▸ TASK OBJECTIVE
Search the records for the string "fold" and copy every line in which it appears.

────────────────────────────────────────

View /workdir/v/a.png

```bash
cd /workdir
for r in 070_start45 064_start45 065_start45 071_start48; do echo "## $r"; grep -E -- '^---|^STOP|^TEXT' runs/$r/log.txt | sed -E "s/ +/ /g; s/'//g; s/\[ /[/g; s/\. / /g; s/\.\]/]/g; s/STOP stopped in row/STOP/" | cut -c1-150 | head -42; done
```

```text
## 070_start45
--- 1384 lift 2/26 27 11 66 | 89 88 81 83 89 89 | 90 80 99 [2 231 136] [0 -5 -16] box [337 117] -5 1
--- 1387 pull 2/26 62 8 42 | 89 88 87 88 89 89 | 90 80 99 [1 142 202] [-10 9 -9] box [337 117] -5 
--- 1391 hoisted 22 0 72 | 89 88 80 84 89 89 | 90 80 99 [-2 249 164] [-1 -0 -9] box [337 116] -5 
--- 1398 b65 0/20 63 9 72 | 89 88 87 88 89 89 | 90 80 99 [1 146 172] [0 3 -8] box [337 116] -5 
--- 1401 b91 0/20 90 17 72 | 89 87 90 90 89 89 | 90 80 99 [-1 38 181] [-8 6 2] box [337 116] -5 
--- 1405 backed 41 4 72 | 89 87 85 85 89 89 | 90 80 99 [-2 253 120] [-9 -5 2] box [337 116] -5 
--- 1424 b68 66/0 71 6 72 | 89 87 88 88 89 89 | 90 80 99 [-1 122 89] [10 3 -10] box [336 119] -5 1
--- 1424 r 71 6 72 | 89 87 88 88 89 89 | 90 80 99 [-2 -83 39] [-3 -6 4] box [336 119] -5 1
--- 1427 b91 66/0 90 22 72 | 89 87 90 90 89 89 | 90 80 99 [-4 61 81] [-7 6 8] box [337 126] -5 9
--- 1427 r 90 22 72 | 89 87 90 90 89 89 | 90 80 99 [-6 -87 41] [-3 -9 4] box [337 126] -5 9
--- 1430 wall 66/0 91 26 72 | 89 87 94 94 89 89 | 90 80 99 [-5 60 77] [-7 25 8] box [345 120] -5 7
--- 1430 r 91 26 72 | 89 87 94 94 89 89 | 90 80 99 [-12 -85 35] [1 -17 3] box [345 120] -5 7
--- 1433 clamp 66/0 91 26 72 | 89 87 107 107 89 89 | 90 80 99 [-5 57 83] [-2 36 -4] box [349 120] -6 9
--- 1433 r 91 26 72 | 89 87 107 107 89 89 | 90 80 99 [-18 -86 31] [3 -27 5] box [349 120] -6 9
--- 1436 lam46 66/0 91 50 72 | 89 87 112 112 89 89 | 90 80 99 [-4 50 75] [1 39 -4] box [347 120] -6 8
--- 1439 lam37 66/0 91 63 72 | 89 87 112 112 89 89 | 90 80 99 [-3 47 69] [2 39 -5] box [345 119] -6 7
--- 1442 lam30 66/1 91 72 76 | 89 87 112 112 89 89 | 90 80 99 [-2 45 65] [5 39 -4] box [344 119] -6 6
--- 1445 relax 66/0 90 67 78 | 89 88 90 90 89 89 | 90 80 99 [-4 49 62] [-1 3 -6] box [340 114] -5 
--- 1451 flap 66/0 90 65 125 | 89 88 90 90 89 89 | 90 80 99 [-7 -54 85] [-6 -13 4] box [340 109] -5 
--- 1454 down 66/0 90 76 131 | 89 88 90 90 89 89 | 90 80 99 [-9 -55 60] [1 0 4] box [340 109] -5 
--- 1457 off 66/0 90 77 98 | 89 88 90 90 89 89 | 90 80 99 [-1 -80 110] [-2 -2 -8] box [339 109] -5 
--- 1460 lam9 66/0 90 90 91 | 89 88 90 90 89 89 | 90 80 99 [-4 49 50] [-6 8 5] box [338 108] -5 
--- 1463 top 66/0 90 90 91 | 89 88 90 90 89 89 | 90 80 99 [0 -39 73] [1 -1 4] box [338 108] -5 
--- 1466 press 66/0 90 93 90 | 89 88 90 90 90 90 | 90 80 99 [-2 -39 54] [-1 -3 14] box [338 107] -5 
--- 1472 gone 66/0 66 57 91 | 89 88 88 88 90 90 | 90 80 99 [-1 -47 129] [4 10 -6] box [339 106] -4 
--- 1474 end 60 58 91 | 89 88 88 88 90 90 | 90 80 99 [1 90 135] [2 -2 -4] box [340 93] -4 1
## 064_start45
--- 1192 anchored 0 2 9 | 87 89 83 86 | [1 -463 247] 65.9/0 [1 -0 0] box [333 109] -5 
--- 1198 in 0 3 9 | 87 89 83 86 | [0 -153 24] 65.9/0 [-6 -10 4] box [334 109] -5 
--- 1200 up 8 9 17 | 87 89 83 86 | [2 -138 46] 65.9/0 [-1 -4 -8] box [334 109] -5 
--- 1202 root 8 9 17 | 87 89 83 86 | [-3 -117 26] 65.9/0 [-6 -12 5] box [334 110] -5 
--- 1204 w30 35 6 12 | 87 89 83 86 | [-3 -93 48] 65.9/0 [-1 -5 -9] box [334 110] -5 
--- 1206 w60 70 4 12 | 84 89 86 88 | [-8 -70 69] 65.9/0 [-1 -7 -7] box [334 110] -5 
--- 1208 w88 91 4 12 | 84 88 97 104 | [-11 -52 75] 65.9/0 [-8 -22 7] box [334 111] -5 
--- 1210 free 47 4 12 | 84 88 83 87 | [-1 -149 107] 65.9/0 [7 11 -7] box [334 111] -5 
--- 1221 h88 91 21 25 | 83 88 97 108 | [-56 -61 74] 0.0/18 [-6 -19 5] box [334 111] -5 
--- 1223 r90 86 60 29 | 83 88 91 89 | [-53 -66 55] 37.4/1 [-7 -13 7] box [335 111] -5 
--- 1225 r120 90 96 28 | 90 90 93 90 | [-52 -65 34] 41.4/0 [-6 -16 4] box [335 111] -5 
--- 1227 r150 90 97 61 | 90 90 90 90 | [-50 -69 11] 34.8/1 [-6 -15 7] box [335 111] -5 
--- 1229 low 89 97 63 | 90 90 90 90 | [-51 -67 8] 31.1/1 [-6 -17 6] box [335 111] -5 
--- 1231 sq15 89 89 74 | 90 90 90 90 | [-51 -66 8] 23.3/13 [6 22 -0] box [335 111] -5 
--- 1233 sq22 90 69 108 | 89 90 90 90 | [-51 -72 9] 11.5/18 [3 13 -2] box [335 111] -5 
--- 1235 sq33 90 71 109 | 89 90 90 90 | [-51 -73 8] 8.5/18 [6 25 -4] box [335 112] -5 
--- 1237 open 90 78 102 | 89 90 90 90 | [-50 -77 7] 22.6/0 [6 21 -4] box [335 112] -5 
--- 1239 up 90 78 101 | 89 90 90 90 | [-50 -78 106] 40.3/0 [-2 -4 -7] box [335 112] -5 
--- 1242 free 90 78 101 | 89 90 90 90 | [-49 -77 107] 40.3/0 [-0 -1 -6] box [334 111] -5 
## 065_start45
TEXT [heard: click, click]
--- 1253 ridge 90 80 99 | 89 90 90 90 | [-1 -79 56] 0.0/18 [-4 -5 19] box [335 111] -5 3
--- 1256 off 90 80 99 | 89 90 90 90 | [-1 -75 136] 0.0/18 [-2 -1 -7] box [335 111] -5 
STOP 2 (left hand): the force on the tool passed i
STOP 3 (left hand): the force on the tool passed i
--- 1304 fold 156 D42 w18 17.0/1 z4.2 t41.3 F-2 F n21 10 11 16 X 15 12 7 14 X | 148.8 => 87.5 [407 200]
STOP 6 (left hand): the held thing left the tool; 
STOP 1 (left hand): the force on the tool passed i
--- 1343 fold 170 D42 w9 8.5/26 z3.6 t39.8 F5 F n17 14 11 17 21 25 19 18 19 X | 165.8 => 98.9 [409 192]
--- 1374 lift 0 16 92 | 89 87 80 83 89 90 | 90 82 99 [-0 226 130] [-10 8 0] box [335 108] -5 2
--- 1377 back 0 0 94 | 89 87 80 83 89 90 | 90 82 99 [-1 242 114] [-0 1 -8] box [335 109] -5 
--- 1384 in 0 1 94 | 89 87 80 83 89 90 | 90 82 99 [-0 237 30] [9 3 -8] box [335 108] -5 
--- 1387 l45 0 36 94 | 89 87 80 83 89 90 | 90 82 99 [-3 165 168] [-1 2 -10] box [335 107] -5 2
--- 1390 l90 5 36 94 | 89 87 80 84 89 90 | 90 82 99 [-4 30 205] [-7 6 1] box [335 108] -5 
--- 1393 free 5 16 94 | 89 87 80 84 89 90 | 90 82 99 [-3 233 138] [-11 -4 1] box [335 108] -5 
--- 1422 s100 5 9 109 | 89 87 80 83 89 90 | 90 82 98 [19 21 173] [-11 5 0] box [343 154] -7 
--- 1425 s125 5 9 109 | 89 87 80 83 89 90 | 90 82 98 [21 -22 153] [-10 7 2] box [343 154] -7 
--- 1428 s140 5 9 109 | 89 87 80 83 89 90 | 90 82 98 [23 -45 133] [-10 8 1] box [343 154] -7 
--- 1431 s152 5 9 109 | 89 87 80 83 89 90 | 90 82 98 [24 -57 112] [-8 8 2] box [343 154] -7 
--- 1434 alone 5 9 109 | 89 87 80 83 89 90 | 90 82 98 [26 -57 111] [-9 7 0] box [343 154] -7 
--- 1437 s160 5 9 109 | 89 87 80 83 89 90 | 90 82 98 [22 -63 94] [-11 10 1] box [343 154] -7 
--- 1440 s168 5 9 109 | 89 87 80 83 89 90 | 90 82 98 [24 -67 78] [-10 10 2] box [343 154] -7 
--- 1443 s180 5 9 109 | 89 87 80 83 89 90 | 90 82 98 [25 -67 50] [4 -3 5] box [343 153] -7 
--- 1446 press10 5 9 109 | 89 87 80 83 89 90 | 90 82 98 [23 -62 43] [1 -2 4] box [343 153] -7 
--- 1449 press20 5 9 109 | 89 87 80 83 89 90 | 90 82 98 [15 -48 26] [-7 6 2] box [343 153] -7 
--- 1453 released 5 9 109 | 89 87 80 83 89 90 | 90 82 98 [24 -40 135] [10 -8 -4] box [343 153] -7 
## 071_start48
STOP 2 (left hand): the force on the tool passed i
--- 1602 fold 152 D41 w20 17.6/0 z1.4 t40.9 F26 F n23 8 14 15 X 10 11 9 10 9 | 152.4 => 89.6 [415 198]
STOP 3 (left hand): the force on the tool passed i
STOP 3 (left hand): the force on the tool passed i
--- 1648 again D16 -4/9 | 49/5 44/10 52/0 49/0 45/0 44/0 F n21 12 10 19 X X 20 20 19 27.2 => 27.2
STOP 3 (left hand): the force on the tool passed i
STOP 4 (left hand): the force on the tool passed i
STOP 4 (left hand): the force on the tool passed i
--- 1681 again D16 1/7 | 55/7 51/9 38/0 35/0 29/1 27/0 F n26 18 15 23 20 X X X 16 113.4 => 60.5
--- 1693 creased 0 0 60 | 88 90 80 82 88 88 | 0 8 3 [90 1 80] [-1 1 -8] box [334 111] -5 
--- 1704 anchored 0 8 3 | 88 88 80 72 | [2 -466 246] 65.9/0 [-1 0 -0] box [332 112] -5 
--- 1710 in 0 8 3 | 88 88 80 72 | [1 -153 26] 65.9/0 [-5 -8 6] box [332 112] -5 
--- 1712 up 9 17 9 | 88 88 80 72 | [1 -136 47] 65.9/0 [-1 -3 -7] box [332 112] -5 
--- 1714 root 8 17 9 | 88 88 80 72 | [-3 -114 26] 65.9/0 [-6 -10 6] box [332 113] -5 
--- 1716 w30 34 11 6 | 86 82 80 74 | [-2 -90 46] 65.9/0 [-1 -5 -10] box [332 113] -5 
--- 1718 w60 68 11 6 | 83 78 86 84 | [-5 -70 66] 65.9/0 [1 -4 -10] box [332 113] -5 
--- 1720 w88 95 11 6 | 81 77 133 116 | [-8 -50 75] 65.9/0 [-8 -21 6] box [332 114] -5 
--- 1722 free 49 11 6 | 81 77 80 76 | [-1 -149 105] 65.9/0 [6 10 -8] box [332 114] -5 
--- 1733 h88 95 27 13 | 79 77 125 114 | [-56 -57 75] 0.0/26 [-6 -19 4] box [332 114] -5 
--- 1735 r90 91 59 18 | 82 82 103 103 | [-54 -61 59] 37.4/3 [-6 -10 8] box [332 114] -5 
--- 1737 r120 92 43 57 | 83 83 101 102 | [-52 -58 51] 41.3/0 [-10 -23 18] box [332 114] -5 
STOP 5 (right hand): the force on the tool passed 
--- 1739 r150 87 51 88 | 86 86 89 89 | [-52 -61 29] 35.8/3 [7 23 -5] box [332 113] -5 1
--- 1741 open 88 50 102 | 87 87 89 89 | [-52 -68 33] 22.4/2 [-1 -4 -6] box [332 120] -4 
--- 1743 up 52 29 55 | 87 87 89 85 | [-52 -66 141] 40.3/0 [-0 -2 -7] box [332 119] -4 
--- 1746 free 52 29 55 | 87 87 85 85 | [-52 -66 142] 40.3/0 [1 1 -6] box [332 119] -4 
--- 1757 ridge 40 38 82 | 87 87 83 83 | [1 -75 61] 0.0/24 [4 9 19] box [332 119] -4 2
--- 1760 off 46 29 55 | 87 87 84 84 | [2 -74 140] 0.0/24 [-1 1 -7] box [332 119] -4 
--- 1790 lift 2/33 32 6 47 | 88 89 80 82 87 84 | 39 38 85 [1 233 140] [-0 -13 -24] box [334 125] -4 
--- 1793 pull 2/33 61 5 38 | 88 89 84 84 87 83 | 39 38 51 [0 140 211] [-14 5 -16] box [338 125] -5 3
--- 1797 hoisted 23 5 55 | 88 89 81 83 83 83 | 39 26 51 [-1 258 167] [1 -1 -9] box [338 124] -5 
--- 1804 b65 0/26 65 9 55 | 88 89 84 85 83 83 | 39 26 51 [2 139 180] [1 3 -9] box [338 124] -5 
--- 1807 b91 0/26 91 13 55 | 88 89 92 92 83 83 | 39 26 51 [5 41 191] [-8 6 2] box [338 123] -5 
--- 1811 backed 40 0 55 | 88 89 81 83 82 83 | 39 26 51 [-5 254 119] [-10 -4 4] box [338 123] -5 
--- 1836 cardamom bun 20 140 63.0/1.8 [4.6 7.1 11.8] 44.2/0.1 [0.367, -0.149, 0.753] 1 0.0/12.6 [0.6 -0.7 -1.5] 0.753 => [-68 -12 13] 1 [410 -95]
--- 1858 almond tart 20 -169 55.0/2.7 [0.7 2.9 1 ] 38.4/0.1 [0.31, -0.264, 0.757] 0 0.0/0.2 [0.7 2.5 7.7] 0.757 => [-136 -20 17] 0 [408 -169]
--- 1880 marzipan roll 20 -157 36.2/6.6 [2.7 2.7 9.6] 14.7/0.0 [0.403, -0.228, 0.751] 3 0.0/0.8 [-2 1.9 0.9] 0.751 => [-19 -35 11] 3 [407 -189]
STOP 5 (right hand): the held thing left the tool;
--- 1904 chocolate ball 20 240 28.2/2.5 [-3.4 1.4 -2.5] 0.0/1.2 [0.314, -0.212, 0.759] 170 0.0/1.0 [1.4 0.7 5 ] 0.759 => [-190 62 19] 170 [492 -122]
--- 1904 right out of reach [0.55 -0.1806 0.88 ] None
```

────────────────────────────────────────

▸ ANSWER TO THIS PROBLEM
--- 1304 fold 156 D42 w18 17.0/1 z4.2 t41.3 F-2 F n21 10 11 16 X 15 12 7 14 X | 148.8 => 87.5 [407 200]
--- 1343 fold 170 D42 w9 8.5/26 z3.6 t39.8 F5 F n17 14 11 17 21 25 19 18 19 X | 165.8 => 98.9 [409 192]
--- 1602 fold 152 D41 w20 17.6/0 z1.4 t40.9 F26 F n23 8 14 15 X 10 11 9 10 9 | 152.4 => 89.6 [415 198]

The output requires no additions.